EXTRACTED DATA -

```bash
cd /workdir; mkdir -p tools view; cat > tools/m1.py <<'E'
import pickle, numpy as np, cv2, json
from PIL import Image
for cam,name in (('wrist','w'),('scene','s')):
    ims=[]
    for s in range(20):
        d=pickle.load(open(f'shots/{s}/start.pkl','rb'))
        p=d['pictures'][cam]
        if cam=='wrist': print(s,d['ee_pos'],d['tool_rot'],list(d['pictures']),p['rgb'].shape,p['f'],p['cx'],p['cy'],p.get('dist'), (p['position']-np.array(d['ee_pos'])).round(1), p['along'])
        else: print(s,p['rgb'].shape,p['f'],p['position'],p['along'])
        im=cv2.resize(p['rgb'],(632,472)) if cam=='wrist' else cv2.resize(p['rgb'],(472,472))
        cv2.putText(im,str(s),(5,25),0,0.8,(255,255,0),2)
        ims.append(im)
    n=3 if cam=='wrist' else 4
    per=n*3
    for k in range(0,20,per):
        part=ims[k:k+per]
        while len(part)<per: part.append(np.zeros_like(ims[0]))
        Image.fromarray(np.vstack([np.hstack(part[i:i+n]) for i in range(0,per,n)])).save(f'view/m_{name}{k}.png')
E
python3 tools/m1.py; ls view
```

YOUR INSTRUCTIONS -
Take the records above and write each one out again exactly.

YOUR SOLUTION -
```bash
cd /workdir; mkdir -p tools view; cat > tools/m1.py <<'E'
import pickle, numpy as np, cv2, json
from PIL import Image
for cam,name in (('wrist','w'),('scene','s')):
    ims=[]
    for s in range(20):
        d=pickle.load(open(f'shots/{s}/start.pkl','rb'))
        p=d['pictures'][cam]
        if cam=='wrist': print(s,d['ee_pos'],d['tool_rot'],list(d['pictures']),p['rgb'].shape,p['f'],p['cx'],p['cy'],p.get('dist'), (p['position']-np.array(d['ee_pos'])).round(1), p['along'])
        else: print(s,p['rgb'].shape,p['f'],p['position'],p['along'])
        im=cv2.resize(p['rgb'],(632,472)) if cam=='wrist' else cv2.resize(p['rgb'],(472,472))
        cv2.putText(im,str(s),(5,25),0,0.8,(255,255,0),2)
        ims.append(im)
    n=3 if cam=='wrist' else 4
    per=n*3
    for k in range(0,20,per):
        part=ims[k:k+per]
        while len(part)<per: part.append(np.zeros_like(ims[0]))
        Image.fromarray(np.vstack([np.hstack(part[i:i+n]) for i in range(0,per,n)])).save(f'view/m_{name}{k}.png')
E
python3 tools/m1.py; ls view
```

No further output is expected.